The DNA analysis will be conducted by the FBI at its labs in Quantico, Virginia, according to a statement from Special Agent Richard Kolko in Washington. A DNA sample was expected to arrive Thursday.
FBI agents also helped match al-Zarqawi's fingerprints to ones they already had on file, Kolko said in the statement.
Casey said information that led to the airstrike came from informants close to the insurgent leader. (Watch the gun-toting video that might have helped do him in -- 2:21)
"Tips and intelligence from Iraqi senior leaders from his network led forces to al-Zarqawi and some of his associates who were conducting a meeting."
Casey went on to say that the killing was unlikely to stem violence in Iraq.

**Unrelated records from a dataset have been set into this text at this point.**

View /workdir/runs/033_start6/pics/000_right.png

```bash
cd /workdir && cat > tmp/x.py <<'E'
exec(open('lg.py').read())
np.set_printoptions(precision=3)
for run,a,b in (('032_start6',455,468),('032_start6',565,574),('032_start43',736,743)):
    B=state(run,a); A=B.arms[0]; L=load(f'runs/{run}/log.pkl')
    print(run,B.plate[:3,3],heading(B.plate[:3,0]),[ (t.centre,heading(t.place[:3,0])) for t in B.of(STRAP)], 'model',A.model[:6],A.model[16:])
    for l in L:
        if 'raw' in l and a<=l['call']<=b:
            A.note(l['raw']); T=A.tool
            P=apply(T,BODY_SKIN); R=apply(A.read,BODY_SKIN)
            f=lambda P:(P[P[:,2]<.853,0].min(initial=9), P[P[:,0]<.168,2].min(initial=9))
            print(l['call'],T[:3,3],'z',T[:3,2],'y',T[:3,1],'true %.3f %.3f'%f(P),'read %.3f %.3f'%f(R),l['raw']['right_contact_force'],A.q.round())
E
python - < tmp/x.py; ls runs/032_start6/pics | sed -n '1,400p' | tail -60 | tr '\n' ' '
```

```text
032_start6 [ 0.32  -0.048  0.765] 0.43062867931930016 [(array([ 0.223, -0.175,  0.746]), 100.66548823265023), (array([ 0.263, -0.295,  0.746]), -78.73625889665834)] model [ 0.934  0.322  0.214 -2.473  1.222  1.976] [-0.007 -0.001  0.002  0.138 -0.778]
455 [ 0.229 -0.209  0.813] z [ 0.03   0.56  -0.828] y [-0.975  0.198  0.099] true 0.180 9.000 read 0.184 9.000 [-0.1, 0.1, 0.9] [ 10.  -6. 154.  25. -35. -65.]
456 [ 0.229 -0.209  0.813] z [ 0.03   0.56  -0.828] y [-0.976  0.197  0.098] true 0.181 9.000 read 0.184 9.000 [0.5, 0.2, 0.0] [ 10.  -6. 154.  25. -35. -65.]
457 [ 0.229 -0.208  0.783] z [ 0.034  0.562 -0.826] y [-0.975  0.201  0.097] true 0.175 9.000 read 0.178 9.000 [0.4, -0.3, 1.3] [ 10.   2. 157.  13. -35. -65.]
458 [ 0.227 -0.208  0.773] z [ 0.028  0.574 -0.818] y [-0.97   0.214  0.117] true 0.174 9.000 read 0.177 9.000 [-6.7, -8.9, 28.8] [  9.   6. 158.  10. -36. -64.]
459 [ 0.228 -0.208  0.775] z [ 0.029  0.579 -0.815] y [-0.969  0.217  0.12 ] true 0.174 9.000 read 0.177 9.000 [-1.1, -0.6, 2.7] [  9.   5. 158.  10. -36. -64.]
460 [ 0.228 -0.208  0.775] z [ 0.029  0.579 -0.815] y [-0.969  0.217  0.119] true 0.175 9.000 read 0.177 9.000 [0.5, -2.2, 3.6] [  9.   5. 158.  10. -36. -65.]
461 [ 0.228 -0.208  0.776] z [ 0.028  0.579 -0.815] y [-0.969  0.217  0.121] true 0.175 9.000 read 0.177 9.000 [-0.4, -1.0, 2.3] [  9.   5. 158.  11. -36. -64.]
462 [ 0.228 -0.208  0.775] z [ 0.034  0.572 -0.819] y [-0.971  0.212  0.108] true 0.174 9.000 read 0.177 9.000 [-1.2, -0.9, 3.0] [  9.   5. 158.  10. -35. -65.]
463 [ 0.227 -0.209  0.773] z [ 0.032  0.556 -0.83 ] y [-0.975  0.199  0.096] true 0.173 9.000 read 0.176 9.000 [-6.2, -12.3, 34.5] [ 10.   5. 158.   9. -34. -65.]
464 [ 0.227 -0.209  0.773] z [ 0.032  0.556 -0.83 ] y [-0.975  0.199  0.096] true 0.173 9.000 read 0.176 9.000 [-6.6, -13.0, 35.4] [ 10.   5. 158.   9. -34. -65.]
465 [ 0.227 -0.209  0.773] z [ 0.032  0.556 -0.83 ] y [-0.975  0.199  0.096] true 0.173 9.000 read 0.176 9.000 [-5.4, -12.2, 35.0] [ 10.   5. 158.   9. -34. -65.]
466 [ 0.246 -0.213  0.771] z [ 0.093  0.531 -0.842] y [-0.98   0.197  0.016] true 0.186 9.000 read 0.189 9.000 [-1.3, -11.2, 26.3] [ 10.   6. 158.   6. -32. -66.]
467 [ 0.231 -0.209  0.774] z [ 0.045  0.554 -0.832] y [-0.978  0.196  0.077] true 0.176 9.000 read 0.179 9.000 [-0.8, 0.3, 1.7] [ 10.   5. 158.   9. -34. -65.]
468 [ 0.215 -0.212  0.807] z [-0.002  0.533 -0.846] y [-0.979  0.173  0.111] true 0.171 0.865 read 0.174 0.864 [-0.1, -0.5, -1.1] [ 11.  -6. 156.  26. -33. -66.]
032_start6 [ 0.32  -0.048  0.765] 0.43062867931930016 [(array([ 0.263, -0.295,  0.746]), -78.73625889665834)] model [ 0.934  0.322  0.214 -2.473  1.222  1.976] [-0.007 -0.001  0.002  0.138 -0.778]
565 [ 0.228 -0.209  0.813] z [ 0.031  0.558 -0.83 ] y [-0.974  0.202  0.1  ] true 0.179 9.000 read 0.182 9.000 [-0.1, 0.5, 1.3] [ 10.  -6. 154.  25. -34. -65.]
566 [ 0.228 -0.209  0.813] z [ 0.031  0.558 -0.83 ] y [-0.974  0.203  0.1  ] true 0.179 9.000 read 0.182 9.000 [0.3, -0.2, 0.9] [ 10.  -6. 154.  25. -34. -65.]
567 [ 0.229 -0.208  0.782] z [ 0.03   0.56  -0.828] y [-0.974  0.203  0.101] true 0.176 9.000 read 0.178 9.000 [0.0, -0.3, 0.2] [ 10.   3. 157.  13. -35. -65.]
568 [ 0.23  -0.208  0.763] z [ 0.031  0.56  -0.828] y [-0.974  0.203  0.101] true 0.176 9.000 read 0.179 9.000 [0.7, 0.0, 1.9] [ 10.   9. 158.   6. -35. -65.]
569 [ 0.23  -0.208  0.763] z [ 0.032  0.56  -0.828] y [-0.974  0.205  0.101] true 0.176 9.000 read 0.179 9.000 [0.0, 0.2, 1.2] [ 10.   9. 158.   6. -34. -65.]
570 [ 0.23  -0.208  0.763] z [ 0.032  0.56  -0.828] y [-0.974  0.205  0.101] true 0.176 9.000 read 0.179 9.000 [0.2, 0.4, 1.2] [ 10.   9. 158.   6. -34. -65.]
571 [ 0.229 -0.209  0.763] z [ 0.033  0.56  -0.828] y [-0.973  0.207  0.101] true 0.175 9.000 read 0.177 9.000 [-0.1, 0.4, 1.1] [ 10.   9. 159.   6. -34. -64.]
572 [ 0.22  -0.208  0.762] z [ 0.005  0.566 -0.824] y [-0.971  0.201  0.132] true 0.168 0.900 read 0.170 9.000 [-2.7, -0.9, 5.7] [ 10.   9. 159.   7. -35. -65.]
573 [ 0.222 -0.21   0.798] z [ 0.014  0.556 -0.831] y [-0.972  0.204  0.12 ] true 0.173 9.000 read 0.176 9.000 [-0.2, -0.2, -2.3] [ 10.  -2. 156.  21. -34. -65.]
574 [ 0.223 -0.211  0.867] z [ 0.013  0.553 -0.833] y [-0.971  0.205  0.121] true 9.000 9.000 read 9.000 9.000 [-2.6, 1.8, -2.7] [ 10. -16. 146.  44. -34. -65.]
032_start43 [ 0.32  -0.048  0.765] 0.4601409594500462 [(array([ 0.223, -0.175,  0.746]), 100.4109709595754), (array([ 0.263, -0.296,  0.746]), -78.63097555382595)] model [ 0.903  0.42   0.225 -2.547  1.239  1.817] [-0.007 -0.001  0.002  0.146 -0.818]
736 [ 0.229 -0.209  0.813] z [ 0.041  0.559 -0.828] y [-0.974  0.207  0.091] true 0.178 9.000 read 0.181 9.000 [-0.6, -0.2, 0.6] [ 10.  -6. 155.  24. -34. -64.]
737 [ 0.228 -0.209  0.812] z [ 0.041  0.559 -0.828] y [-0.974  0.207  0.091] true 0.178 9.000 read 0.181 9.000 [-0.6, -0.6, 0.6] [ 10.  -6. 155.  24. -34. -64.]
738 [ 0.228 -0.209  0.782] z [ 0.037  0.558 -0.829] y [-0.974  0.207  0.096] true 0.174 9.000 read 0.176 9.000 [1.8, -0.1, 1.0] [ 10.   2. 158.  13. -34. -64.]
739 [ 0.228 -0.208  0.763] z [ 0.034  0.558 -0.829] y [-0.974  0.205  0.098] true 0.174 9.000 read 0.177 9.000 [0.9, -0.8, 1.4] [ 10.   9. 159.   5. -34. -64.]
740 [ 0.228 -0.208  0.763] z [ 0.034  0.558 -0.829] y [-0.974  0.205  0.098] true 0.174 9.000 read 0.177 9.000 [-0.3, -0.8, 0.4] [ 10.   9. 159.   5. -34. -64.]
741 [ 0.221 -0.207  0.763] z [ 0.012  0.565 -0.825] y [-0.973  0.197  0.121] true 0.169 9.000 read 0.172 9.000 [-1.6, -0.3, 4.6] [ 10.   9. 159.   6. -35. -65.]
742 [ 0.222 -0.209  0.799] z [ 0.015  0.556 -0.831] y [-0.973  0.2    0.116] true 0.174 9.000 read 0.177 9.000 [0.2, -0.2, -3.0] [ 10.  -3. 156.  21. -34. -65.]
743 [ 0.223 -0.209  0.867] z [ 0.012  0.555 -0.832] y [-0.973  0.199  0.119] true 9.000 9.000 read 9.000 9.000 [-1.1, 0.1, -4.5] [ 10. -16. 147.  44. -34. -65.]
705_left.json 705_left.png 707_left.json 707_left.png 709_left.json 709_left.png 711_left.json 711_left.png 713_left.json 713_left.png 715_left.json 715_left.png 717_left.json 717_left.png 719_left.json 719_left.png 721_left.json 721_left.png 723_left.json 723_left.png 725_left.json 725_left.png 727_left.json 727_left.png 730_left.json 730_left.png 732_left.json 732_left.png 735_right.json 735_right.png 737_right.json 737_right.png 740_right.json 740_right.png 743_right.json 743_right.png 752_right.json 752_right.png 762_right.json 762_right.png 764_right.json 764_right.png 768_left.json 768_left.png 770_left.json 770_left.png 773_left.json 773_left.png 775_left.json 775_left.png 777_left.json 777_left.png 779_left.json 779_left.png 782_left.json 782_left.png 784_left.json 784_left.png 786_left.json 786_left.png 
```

"Al-Zarqawi and al Qaeda in Iraq have conducted terrorist activities against the Iraqi people for years in attempts to undermine the Iraqi national government and coalition efforts to rebuild and stabilize Iraq. He is known to be responsible for the deaths of thousands of Iraqis. (Watch how Iraqi leaders cheered after learning of al-Zarqawi's death -- 4:31)
"Al-Zarqawi's death is a significant blow to al-Qaeda and another step toward defeating terrorism in Iraq.
"Although the designated leader of al-Qaeda in Iraq is now dead, the terrorist organization still poses a threat as its members will continue to try to terrorize the Iraqi people and destabilize their government as it moves toward stability and prosperity."